Bereciartúa se refirió a las agentes Roxana María Ramírez y Jésica Elisabet Lezcano, condenadas a un año de prisión condicional por encubrimiento. En un momento del largo proceso ambas quebraron el pacto de silencio cuando admitieron en una declaración ante sus abogados Franco Galazzo y Sara Marcos, y reiterada ante el tribunal, que fueron obligadas a firmar el acta del procedimiento porque si no perderían sus trabajos. Además confesaron que no hubo enfrentamiento entre los uniformados y las víctimas sino que éstas fueron acribilladas y luego les plantaron armas.

Tras ello, ambas mujeres pasaron a ser parte del Programa de Protección de Testigos y están bajo custodia permanente de Gendarmería, lo que debería impedir que otros 13 condenados que cumplirán sus penas en forma condicional (no irán tras las rejas) se acerquen o se comuniquen con ellas.

>>Leer más: "Hubo un protocolo de encubrimiento: estos chicos no estaban armados ni enfrentaron a ningún efectivo"

“Lo que siempre sentimos desde que arrancó este caso, y mucho más después de que Ramírez y Lezcano declararan, es que no se podía tapar el sol con las manos. Y es por eso que creemos que este caso es particular y puede marcar un antes y un después dentro de la policía”, dijo Bereciartúa.

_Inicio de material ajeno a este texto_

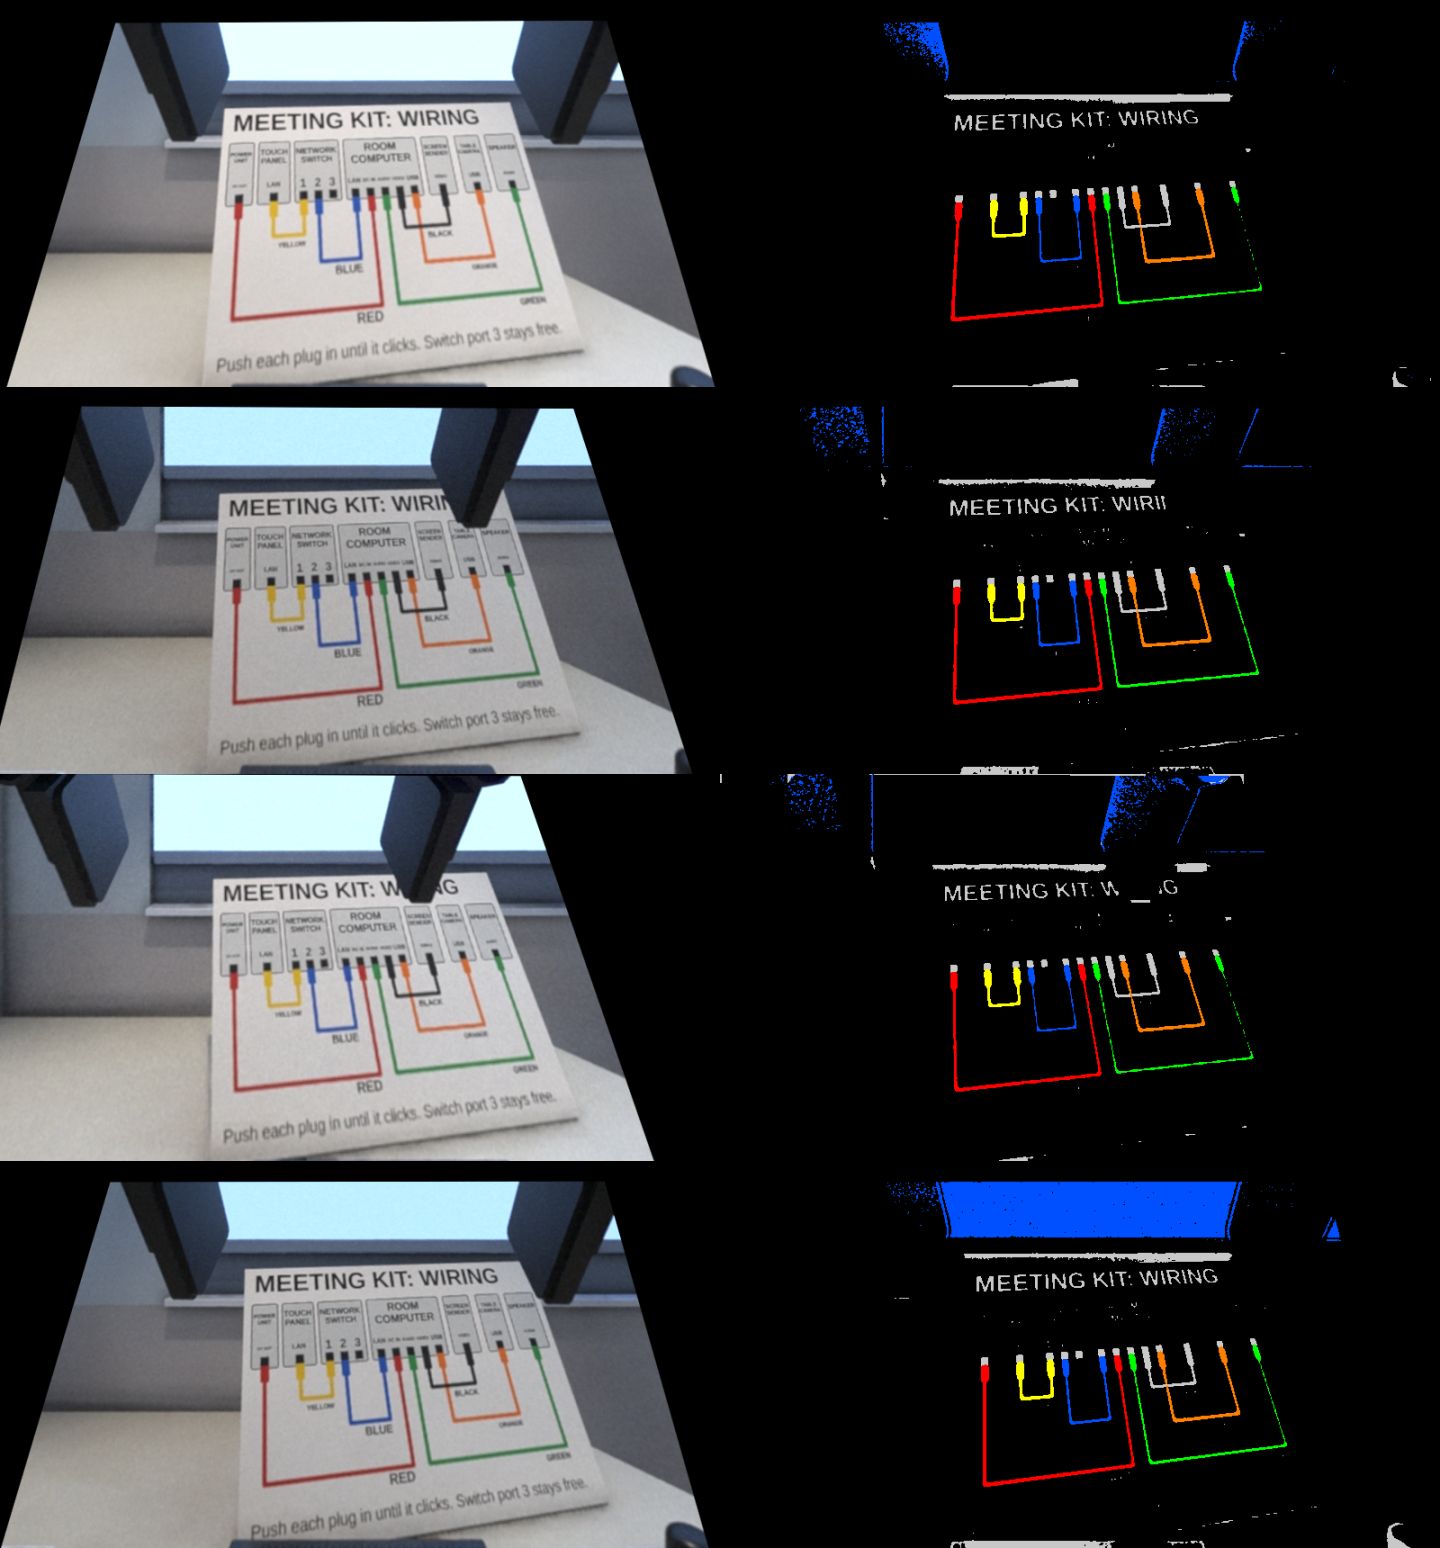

“Todos deberíamos valorar esos dos testimonios y nosotros lo planteamos a la hora de los alegatos al solicitar al tribunal que, en caso de considerar que las dos agentes debían ser condenadas, que las penas fueran bajas”.

Bereciartúa entiende que “la mejor forma de valorar esos testimonios era imponiendo condenas ejemplares al resto del grupo que llegó a juicio porque de esa manera el tribunal le estaba dando credibilidad a sus dichos y les estaba brindando el apoyo que no habían tenido en la policía que las amenazó desde el primer momento”.

“Estas dos mujeres se animaron a pagar un costo muy alto al decidir declarar qué fue lo que realmente pasó —agregó el letrado— y tanto ellas como sus familiares fueron víctimas de amenazas. Pero hoy saben que valió la pena hacerlo. Y que dejaron un mensaje claro para otros policías que puedan estar inmersos en hechos similares. Esos agentes deben saber que decir la verdad siempre será mejor”.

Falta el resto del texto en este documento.